Le moment est imminent. Personne ne bouge. Tout le monde regarde.
Un.
Deux.
Trois.
Voilà pour la première.
Et la voilà ! s'exclame Léon, clown pictural, brandissant un cliché sur fond de tournesols !
On n'arrête pas le progrès !
(éclats de rire)
Le photographe a beau dire, que ça ne fait pas mal, le rire leur fait du bien à ces habitants qui se les gèlent en lisière de bois.
Ce n'est pas rien d'avoir subitement un vent de conscience du temps qui passe, du temps qui fâche, du temps qui lasse ....
Le photographe attend le silence pour la troisième et dernière prise de vue ... . Le silence démarre. Presque un recueillement.

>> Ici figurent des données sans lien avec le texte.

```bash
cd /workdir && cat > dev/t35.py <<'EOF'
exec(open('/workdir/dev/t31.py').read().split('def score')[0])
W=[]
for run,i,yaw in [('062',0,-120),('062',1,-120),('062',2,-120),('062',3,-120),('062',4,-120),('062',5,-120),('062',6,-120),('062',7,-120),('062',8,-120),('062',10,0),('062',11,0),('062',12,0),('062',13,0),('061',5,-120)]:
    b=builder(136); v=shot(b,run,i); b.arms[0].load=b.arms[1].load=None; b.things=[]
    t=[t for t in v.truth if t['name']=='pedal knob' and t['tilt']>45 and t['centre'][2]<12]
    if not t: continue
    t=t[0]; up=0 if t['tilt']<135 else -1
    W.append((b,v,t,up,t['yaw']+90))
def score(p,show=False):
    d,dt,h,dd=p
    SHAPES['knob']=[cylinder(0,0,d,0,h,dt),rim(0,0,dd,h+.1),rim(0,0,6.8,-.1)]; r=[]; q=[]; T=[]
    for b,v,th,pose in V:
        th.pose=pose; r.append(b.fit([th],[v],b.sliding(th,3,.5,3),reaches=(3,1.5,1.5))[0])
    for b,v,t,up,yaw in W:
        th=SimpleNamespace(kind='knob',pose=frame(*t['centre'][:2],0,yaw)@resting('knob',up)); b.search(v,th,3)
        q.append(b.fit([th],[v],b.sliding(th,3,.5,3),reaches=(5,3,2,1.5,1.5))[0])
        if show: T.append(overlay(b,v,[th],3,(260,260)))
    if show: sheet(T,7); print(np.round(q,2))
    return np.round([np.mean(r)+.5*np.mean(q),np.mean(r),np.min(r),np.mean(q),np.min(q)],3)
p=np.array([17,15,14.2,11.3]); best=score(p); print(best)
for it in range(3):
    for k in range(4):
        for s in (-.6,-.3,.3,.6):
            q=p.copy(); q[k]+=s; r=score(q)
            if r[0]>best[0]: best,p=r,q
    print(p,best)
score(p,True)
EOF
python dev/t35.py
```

Le rideau tombe. Bravo à tous les acteurs.
Ils respirent. Des os craquent. Des sourires fusent. Des enfants courent. Le vin d'honneur n'est pas loin. Pastis en bas de la carte de France, bière au Nord, Kir dans l'ancien duché de Bourgogne.
Ils se racontent des choses ... Une heure. Deux heures ... Ils parlent du pays, d'avant-hier, d'après-demain, des absents qui n'ont pas toujours tort, de ce village voisin qui vient enfin de rejoindre la communauté de communes. Ce ne sont pas des faciles, nous non plus d'ailleurs.
Ils espèrent que la photo sera belle. Parce que leur village est le plus beau du monde.
Leur photo. Qu'ils vont mettre dans la salle à manger.
Qui est aussi une photo parmi six cents autres. Une certaine France en ce changement de millénaire. Celle des vaches en vrai et des cafés fermés. Celle des Normands et des Corses. La France rurale comme on dit, dont il faut parler avant qu'elle ne s'éteigne encore, avant qu'elle ne devienne dans cent ans le jardin des riches.
Alors merci à Monique d'être montée en haut de la colline en escarpins, un certain 22 août 2004 torride.
Merci à Marguerite d'être venue avec ses jambes d'octogénaire s'asseoir aux côtés de sa sœur jumelle.
Merci à Florence et Pascal d'avoir parqué leurs limousines en bas du pré.
Merci à Anca et Eugène d'avoir fait le déplacement spécialement de Hollande.
Merci au doyen de s'être mis sur son 31, un 19 au matin.
Merci au chauffeur des pompiers d'avoir mis la pompe à eau là où il fallait.
Merci à Riri d'avoir accueilli, non sans inquiétude, les habitants dans sa vigne.
Merci à la jeune maman et son nouveau-né tout juste sortis de la maternité.
Merci à ce maire d'avoir été convaincu qu'il y aurait tout au plus quarante personnes quand il y en eu cent vingt.
Merci à la grande dame parée de bleu, assise sur le tabouret, d'avoir élevé la voix pour dire, haut et fort, qu'elle ne faisait jamais comme les autres ...
Merci aux habitants, en place au bord de l'eau, d'avoir attendu vingt minutes, sans bouger le petit doigt, l'arrivée de la secrétaire de mairie.
Et merci au ciel qui, depuis six ans, joue avec nous.